The chapel’s remains were cleared away, but it was never rebuilt. The stone seems to have stayed beside the church until 1825, as 'The British Directory' entry places it there in 1793. In 1825 it was moved to the adjacent market square beside the old Elizabethan Town Hall. Its convenient shape and size made it useful as a horse-mounting block.

In 1840 the old Elizabethan building was pulled down to make way for a new town hall on the same site, in the centre of the square. The stone was moved to the yard of the Courts of Assizes outside Clattern House, a local government building about 150 yards beyond the marketplace. In 1850 it was placed on a heptagonal stone plinth located on an island in the road outside Clattern House.

There it remained for 85 years until a new guildhall was built on the site of Clattern House in 1935. The stone and its mounting were moved temporarily to the memorial gardens on the other side of the town square until the new guildhall was completed. It was then returned to the front of the new guildhall building, where it remains to this day.

Romancing the Stone

The patriotic Burghers of Victorian England were not slow to promote Kingston's association with the stories of the Saxon kings' coronations and its connections with royalty. Bringing together the erroneous Kingston name and the King's Stone story, they seem to have come up with what must have seemed a good idea. Not being ones to let the lack of any substantive evidence get in the way of a good story, they took a leap of faith and rediscovered the Coronation Stone.

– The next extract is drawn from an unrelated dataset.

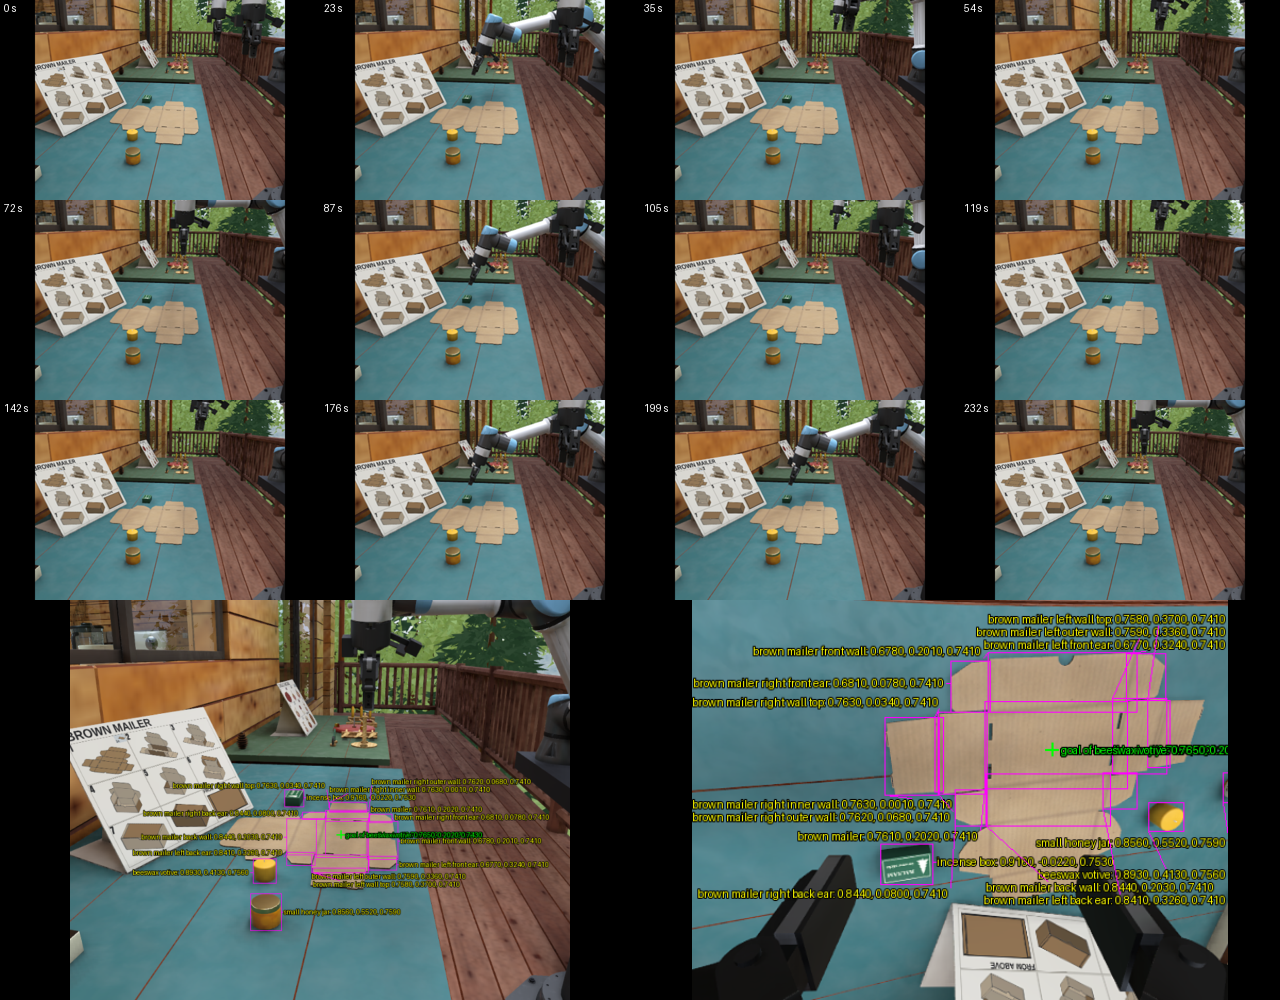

In 1850, the then lord mayor of Kingston, Alderman Gould, inaugurated the stone in its new position (on the traffic island in front of Clattern House). It was mounted on a plinth and surrounded with railings and seven piers surmounted with copies of Saxon spears. The names of the kings appear on the plinth, and a silver coin from each of the reigns is incorporated into the legend on its base. The inauguration was carried out on Thursday 19 September, 1850 and included a public holiday and celebrations with full Masonic honours by the Freemasons of Surrey. This was followed during the afternoon by a public dejeuner and aquatic sports and a grand display of fireworks on the river. This of course elevated the stone's position on the social ladder overnight, from boot-scraper to revered historical object.

1The one chronological omission from this list is Edgar the Peaceful c943 - 975. There is good evidence that he was crowned at Bath in 963, some four years after coming to the throne. He is therefore not claimed to be one of Kingston's kings.2The 'hundred' was a division of a shire - an area of land which could support one hundred families.3Maps published by George Humble in 1627, near the end of Speed's life, were attributed to Speed but were almost certainly not his work. The title reads: 'England, Wales, Scotland and Ireland described and abridged with ye historic relation of things of worthy memory from a farr larger volume. Done by John Speed'.